In the previous content, we have reviewed not only asparagine metabolism in several cancers but also in the case of certain gene mutations, which provide many targets for cancer therapy (Table 1). However, there are still some limitations. Including leukaemia, there was no clear evidence demonstrates ASNS expression levels predict the sensitivity of cancer cells to ASNase. Moreover, in human-derived breast cancer cell lines, we cannot conclude that ASNS promotes cancer progression by upregulating asparagine levels. And ASNS can influence lung cell invasiveness through an alternative pathway other than asparagine. There have been inhibitors that directly target ASNS [23]. Perhaps this allows us to confuse the relationship between ASNS and asparagine. But this also further illustrates the metabolism specificity of asparagine in cancer cells and adds depth to the discussion.

Table 1 Signal molecules and processes related to asparagine metabolism in various cancers

Immunotherapy has become one of the most important therapeutic strategies for treating cancers, which has greatly promoted the progress of cancer treatment. The immune checkpoint blockade (ICB) based on monoclonal antibodies targeting immune checkpoint proteins and adoptive cell transfer (ACT) based on tumour-infiltrating lymphocytes or CAR T cells are frontline cancer immunotherapies. Recently, researchers have begun to relate asparagine and immunity. In the early stages of antigen stimulation, asparagine induces the transition of naïve CD8 + T lymphocytes to an active state by phosphorylating lymphocyte-specific protein tyrosine kinase (Lck) [105]. While for activated CD8 + T lymphocytes, asparagine restriction can enhance CD8 + T cell metabolic fitness and antitumoral functionality through the Nrf2-dependent stress response.
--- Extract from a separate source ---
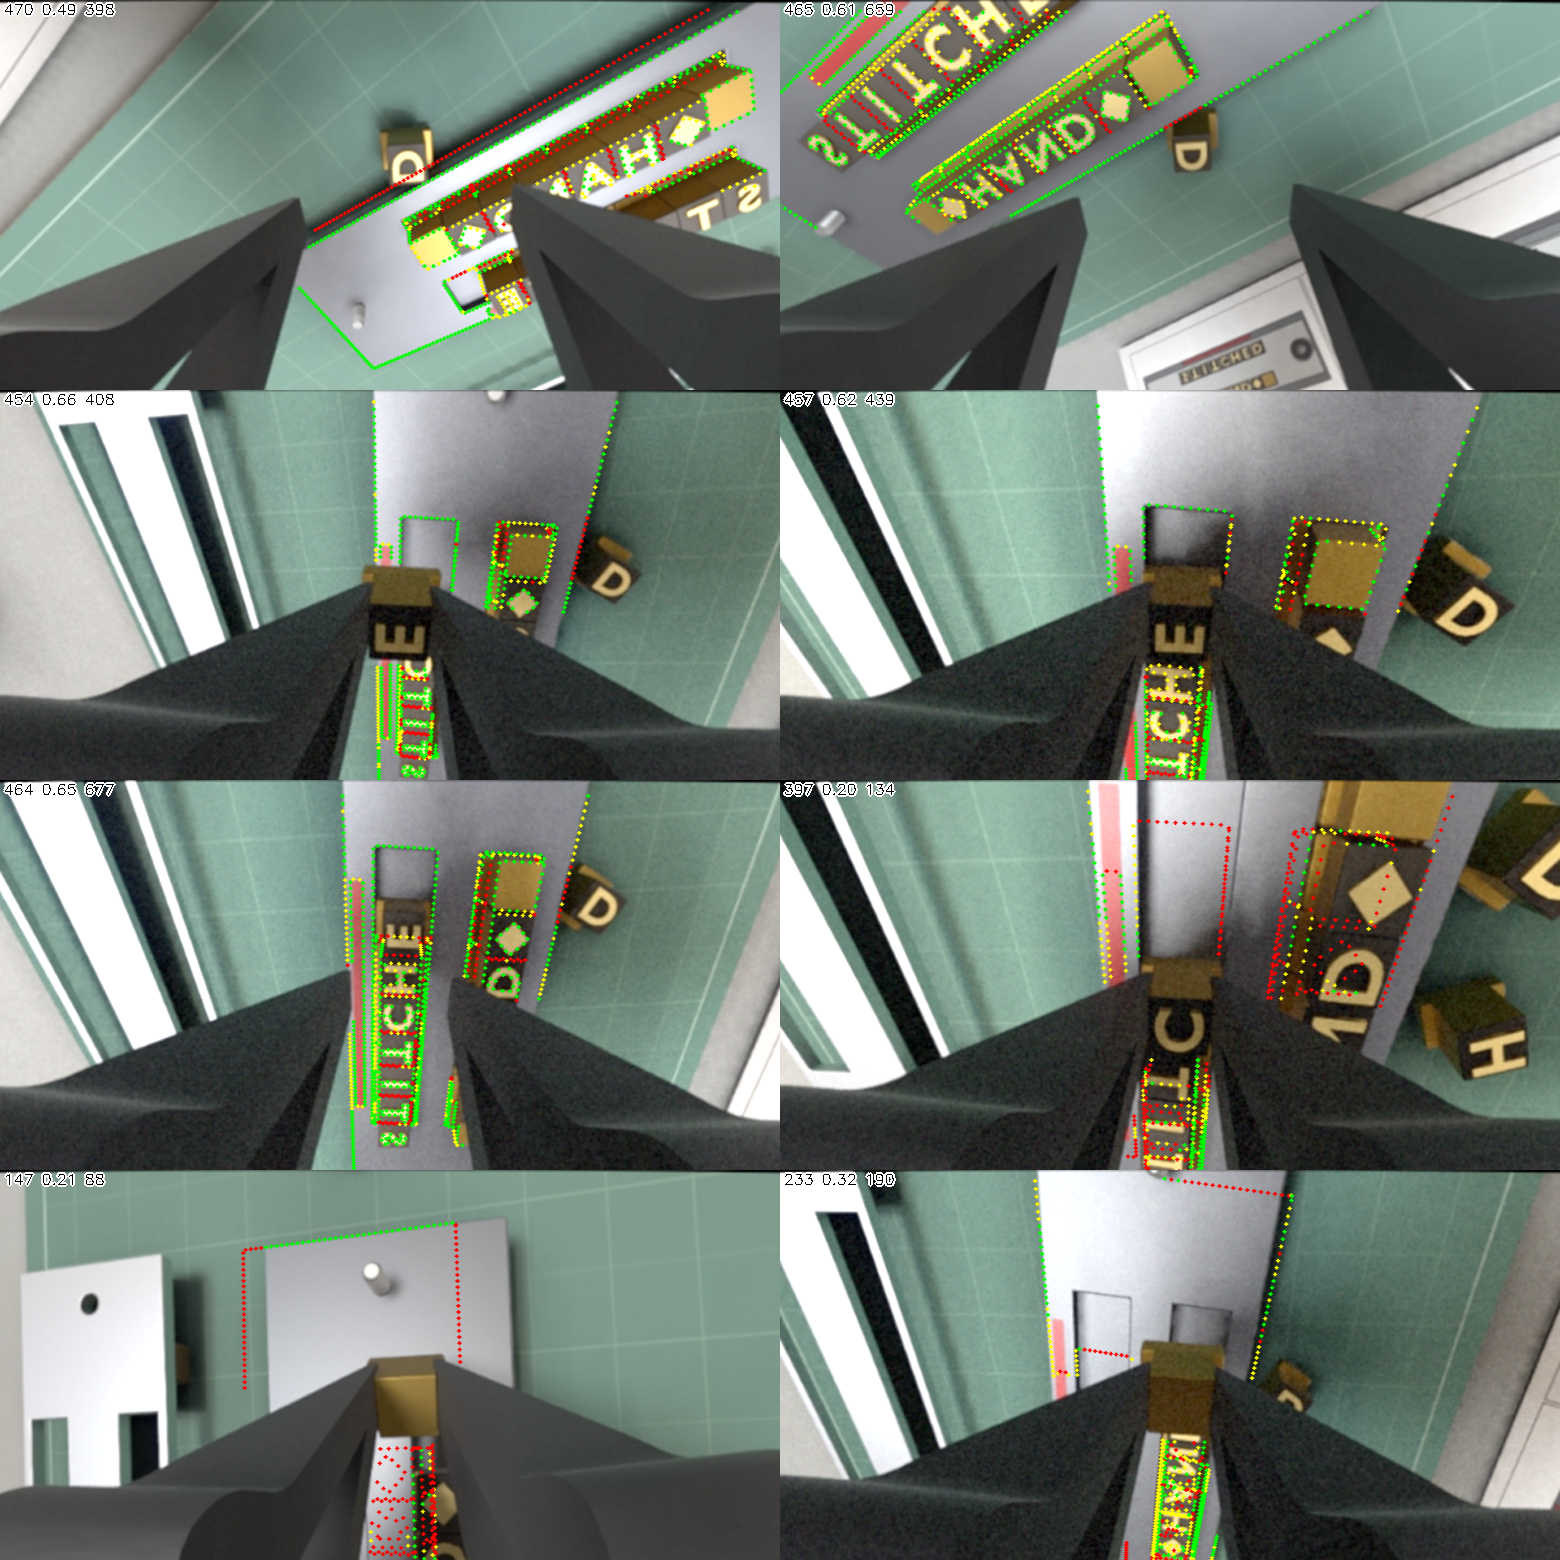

In preclinical animal models, the combination of asparagine restriction with anti-PD-L1 antibodies displayed a better anti-tumour effect than the anti-PD-L1 monotherapy alone group [106]. These results suggested that Asn restriction is a promising and clinically relevant strategy to enhance cancer immunotherapy against multiple cancer types.

Conclusion

After decades of research on asparagine, its essential role in mammals cannot be ruled out. Asparagine is essential for cancer growth and development. It can participate in the metabolism of other intracellular nutrients via mTORC1 signaling cascade, maintaining the nutrient demand of cancer cells, and promote cancer metastasis by influencing EMT pathway. Once asparagine is insufficient, cancer cells can activate ISR and ERS to upregulate the expression of ASNS to synthesize sufficient asparagine. Moreover, for different cancer cells, there are also different programs to regulate asparagine metabolism, but ultimately lead to increased expression of ASNS. Based on the importance of asparagine in cancer cells, ASNase targeting asparagine has been used for the treatment of leukaemia. However, the treatment effect of ASNase in other solid cancers is not good, mainly because of the mechanism of reprogramming asparagine metabolism. With the roles of asparagine in the physiological state and stress response are gradually explored, this limitation will hopefully be addressed in the future. By combining inhibition of ASNS or inhibition of targets that regulate ASNS with asparagine restriction, the level of asparagine will be greatly reduced and the growth of cancer cells will be inhibited. At present, there are two methods of asparagine restriction: dietary restriction and ASNase treatment. ASNase is being refined to improve efficacy and reduce side effects. In addition, the combination of asparagine restriction with radiotherapy and immunotherapy has also begun to become a new cancer treatment strategy. Although there is preliminary experimental evidence that revealed the efficacy of the combination therapy, more experimental data are needed to support it. In the future, asparagine remains an ideal target for the strategy of nutrient restriction.